Conditionals

IF Is Just Application

Recall that TRUE = λx.λy.x and FALSE = λx.λy.y. Each takes two arguments and returns one of them. TRUE returns the first; FALSE returns the second.

This means IF-THEN-ELSE requires no special construct at all. To express "IF b THEN x ELSE y," simply write:

b x y

If b is TRUE, the result is x. If b is FALSE, the result is y. The boolean itself performs the selection — it was designed to select.

IF TRUE

TRUE = λx.λy.x takes two arguments and returns the first. So applying TRUE to two branches selects the "then" branch:

TRUE a b = (λx.λy.x) a b →β (λy.a) b →β a

The second argument b is discarded. TRUE always picks the first.

IF FALSE

FALSE = λx.λy.y takes two arguments and returns the second. So applying FALSE to two branches selects the "else" branch:

FALSE a b = (λx.λy.y) a b →β (λy.y) b →β b

The first argument a is discarded. FALSE always picks the second.

No Separate IF Needed

In most languages, booleans are inert values — tags that say "true" or "false" but do nothing on their own. A separate IF construct inspects the tag and decides which branch to take.

Church booleans work differently. TRUE = λx.λy.x and FALSE = λx.λy.y are not tags waiting to be inspected. They are functions that already know how to choose. Apply one to two arguments and it selects the right one.

A separate IF function would just receive b, x, and y and then apply b x y — doing exactly what b x y already does. The extra function adds nothing.

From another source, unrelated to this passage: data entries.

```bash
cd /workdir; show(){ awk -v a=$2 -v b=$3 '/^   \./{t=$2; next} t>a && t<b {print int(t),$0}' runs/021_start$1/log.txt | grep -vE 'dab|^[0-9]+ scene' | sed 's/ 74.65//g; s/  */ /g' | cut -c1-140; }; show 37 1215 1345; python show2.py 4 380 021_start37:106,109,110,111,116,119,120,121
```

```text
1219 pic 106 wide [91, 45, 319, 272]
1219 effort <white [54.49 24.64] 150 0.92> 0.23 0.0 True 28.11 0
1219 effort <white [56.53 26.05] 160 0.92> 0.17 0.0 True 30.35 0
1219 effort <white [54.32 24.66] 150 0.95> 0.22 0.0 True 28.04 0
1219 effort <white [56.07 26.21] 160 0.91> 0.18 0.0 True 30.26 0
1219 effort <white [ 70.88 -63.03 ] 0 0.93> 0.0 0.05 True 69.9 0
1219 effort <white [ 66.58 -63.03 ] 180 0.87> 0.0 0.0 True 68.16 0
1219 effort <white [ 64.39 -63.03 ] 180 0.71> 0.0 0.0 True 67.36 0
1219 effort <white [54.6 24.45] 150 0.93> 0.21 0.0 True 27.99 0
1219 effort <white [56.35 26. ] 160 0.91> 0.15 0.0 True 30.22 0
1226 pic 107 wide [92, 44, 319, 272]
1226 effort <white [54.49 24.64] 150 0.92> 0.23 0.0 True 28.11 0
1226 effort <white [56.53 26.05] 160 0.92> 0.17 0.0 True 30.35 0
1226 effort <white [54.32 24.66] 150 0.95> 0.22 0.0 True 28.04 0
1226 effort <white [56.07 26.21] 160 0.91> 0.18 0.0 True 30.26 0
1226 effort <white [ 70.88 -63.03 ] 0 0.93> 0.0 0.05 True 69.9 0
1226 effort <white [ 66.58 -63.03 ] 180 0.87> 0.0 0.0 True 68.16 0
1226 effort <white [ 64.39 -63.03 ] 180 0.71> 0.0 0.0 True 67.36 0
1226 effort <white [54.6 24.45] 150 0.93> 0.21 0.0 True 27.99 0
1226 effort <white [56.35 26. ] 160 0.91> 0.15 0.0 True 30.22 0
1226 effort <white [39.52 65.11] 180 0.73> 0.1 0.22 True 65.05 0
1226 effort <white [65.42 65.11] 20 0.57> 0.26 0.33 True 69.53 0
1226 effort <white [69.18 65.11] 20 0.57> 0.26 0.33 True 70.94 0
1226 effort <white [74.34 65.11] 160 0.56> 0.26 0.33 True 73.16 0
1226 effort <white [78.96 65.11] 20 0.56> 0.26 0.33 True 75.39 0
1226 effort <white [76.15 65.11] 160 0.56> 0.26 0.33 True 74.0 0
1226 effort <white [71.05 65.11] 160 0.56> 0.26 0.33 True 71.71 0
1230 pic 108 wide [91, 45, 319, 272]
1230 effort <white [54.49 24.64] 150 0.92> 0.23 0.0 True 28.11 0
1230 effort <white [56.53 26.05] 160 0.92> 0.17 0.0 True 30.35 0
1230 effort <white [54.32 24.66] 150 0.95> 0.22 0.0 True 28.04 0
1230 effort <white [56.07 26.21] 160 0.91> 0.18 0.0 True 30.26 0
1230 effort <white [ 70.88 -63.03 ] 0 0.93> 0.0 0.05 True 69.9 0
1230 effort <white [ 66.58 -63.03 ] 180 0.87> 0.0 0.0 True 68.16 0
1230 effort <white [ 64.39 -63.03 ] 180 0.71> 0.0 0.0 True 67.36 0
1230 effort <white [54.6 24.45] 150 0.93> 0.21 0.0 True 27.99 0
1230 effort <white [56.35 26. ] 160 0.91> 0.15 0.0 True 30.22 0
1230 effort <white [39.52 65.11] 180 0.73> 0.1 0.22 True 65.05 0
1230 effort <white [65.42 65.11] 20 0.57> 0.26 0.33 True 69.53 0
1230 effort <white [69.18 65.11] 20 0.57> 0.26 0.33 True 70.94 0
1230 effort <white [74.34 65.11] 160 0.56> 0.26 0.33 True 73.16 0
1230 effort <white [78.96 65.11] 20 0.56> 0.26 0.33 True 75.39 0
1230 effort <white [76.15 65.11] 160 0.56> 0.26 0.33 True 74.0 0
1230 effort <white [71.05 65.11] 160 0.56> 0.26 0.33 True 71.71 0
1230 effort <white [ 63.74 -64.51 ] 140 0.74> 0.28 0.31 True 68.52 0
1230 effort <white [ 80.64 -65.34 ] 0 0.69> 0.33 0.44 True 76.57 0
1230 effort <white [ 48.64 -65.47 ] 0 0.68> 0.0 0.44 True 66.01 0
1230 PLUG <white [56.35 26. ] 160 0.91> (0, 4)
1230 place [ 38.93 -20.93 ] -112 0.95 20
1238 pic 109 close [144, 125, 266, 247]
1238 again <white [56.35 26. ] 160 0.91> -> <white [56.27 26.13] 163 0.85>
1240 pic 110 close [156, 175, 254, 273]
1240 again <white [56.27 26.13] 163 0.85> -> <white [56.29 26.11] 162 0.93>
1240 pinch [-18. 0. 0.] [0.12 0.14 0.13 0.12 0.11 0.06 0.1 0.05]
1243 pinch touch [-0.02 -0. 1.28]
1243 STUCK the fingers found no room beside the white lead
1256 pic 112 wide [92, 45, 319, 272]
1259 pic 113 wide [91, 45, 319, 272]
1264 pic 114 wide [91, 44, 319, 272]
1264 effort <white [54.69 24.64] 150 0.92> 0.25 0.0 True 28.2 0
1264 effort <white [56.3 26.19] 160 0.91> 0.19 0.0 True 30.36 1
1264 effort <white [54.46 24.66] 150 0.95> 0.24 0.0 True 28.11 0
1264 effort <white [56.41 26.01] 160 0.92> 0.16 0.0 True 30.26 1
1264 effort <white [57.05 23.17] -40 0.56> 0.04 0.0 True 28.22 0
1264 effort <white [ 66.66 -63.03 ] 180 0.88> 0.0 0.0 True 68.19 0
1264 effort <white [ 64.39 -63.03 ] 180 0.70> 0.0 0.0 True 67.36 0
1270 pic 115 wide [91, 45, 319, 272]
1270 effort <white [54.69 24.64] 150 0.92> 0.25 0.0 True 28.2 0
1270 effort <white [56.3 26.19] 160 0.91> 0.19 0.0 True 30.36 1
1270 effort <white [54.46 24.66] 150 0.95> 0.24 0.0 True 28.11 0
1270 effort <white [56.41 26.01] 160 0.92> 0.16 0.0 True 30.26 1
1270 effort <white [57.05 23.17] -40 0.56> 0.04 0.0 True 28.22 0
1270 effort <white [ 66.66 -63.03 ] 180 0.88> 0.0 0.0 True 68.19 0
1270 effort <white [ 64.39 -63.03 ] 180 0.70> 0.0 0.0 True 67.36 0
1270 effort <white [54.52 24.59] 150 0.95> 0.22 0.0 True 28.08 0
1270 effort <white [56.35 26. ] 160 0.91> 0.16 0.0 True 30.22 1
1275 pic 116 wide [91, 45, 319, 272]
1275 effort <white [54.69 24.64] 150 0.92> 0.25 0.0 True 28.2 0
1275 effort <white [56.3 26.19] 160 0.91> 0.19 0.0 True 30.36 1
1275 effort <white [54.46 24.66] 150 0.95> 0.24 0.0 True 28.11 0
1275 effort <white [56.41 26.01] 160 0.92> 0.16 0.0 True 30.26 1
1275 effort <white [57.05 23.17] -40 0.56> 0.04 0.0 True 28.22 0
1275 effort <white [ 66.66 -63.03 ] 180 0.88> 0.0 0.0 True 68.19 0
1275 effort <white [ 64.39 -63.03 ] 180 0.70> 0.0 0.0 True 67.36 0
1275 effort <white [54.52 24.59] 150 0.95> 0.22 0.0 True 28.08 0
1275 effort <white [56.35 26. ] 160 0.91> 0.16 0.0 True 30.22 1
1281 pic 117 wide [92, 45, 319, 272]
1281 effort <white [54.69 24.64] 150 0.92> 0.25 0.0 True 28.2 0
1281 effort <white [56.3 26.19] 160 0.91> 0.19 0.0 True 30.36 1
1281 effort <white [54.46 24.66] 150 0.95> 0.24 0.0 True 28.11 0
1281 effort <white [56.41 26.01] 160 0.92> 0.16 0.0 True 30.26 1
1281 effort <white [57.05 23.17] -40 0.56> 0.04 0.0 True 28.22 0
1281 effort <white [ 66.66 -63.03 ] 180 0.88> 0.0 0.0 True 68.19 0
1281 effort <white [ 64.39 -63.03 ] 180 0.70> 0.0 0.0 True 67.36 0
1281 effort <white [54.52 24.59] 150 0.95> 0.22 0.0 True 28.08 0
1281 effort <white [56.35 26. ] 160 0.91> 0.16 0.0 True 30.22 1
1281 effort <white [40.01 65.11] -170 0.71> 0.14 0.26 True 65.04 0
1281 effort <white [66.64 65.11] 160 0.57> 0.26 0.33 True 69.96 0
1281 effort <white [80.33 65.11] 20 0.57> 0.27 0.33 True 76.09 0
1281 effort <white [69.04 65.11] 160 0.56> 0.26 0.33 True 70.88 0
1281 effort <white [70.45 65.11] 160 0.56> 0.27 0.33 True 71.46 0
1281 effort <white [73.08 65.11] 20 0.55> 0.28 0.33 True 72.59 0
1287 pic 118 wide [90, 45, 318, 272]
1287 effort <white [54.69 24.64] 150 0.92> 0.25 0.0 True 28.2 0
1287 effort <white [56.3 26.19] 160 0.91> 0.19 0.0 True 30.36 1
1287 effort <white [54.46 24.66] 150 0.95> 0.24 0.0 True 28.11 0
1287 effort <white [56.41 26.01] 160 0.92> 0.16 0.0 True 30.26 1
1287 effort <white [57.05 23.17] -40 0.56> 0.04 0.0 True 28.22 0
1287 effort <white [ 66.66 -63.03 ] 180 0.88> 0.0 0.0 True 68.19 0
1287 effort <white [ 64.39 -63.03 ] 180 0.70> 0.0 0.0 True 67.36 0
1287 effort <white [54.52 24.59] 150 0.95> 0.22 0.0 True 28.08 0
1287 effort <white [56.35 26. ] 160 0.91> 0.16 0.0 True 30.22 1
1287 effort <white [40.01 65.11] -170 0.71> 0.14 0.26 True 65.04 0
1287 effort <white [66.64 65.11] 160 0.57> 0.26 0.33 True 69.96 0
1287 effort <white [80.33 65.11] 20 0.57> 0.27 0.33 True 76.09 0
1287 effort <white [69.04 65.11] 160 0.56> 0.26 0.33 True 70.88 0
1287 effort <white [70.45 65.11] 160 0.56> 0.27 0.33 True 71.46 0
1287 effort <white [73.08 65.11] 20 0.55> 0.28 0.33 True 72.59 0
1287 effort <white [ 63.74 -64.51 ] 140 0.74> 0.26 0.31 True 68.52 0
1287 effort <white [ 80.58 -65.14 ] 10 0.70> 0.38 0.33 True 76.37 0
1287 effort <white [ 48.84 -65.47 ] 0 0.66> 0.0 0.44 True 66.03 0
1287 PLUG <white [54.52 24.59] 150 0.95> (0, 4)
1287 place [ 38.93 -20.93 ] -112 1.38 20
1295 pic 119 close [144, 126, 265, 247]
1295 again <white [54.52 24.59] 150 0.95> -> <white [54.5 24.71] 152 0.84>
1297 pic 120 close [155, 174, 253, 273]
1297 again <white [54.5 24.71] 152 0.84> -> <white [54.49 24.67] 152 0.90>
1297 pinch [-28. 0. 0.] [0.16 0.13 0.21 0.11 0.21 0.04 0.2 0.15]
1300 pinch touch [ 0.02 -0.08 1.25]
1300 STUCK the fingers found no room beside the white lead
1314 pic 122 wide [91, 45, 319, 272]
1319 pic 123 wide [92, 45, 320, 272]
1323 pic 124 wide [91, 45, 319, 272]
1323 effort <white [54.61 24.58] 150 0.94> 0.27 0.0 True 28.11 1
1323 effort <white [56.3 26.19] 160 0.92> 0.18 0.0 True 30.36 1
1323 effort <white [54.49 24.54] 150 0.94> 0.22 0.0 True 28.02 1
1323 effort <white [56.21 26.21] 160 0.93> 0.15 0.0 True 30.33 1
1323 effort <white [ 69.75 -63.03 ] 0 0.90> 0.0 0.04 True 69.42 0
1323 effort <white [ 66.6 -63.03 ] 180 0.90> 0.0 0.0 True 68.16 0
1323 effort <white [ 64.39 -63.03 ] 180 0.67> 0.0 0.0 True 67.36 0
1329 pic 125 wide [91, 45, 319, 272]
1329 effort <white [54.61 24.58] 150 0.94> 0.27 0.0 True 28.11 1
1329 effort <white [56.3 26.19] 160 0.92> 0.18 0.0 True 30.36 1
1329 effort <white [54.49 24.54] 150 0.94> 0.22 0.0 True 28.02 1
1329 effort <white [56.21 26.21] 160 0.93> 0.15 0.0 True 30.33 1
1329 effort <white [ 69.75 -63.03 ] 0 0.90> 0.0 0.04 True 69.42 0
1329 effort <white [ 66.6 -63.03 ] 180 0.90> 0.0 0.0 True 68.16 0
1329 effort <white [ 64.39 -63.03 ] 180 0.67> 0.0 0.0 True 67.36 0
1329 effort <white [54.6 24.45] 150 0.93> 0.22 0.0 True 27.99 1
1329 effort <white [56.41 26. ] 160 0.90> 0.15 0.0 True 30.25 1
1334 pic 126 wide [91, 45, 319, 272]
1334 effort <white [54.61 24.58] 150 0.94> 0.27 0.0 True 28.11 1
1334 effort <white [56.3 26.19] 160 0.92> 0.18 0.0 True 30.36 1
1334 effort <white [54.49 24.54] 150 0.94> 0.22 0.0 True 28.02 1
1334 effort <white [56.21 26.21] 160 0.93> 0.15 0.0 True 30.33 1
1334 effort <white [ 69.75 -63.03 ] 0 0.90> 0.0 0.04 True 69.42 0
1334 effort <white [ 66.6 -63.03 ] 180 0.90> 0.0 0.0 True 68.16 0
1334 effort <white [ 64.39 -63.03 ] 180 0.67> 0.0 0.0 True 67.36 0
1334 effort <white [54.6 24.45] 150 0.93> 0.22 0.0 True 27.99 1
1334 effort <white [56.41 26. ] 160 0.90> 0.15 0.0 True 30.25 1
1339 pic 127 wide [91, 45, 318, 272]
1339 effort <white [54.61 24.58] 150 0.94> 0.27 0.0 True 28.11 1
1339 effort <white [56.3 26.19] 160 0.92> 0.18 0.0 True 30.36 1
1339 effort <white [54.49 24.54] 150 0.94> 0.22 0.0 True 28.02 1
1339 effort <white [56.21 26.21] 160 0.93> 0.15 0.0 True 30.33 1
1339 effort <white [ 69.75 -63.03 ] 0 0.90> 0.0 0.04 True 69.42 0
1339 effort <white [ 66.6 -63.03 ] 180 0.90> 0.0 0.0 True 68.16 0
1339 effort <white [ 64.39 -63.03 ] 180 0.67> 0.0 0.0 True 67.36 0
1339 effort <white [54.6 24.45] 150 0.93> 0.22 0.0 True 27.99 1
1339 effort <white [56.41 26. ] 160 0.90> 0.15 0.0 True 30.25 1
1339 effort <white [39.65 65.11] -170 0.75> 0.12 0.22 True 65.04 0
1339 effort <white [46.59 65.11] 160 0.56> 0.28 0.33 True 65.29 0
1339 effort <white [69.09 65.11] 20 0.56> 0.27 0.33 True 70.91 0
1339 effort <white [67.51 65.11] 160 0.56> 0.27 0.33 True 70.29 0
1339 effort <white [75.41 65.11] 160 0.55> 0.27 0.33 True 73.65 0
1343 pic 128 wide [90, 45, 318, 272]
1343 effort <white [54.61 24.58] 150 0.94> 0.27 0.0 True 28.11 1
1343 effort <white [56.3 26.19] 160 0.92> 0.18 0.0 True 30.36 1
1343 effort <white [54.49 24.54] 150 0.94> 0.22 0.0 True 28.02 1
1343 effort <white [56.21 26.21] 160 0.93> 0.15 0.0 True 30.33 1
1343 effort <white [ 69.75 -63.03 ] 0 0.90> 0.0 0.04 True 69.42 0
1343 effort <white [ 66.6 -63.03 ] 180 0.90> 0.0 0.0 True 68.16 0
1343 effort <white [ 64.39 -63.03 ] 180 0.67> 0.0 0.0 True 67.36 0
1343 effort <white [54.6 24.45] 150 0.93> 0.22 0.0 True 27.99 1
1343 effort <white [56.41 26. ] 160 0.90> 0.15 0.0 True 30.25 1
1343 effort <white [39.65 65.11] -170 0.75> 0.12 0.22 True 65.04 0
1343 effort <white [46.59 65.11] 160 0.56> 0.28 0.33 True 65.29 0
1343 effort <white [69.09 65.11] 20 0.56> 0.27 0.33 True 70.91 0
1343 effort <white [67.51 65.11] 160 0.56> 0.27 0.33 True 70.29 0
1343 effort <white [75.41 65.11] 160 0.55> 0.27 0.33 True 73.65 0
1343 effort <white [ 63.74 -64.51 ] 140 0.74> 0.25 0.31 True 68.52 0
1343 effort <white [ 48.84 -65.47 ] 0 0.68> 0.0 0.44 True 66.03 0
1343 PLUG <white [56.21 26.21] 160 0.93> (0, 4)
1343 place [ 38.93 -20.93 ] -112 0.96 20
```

The Boolean IS the Conditional

In most programming languages, booleans and conditionals are separate things. A boolean is a value (true or false), and a conditional (if/else) is a control structure that examines the value and picks a branch.

Church booleans collapse this distinction. TRUE and FALSE are not values waiting to be examined — they are functions that do the examining. When you write b x y, the boolean b receives the two branches and returns one. The data IS the control flow.

This is one of the deepest ideas in lambda calculus: there is no boundary between data and computation. A value can be a function. A function can be data. Choosing is just applying.

IF with Lambda Terms

Church booleans select between any two arguments — not just simple variables. The branches can be lambda terms themselves.

TRUE (λx.x) (λy.y y) = (λa.λb.a) (λx.x) (λy.y y) →β (λb.λx.x) (λy.y y) →β λx.x

TRUE selects its first argument regardless of what that argument is. The second argument (λy.y y) is discarded entirely.

Why b x y Works as IF-THEN-ELSE

The conditional pattern b x y works because TRUE and FALSE were defined to be two-argument selector functions:

• TRUE = λx.λy.x — returns the first of two arguments
• FALSE = λx.λy.y — returns the second of two arguments

This is not a coincidence or a trick. The entire point of these definitions is to make selection possible through application alone. Church chose these definitions precisely so that applying a boolean to two branches would select the correct one.

The result is that branching, selection, and conditional logic all reduce to the most basic operation in lambda calculus: application.

The Conditional Pattern

The conditional pattern in lambda calculus is:

Apply the boolean to the two branches.

b x y — where b is a Church boolean, x is the "then" branch, and y is the "else" branch.

This works for any expressions as branches:

• TRUE a b → a
• FALSE a b → b
• TRUE (λx.x) (λy.y y) → λx.x
• FALSE (λx.x) (λy.y y) → λy.y y

The boolean selects; the branches are just arguments. No special syntax, no IF keyword, no pattern matching. Conditional logic is function application.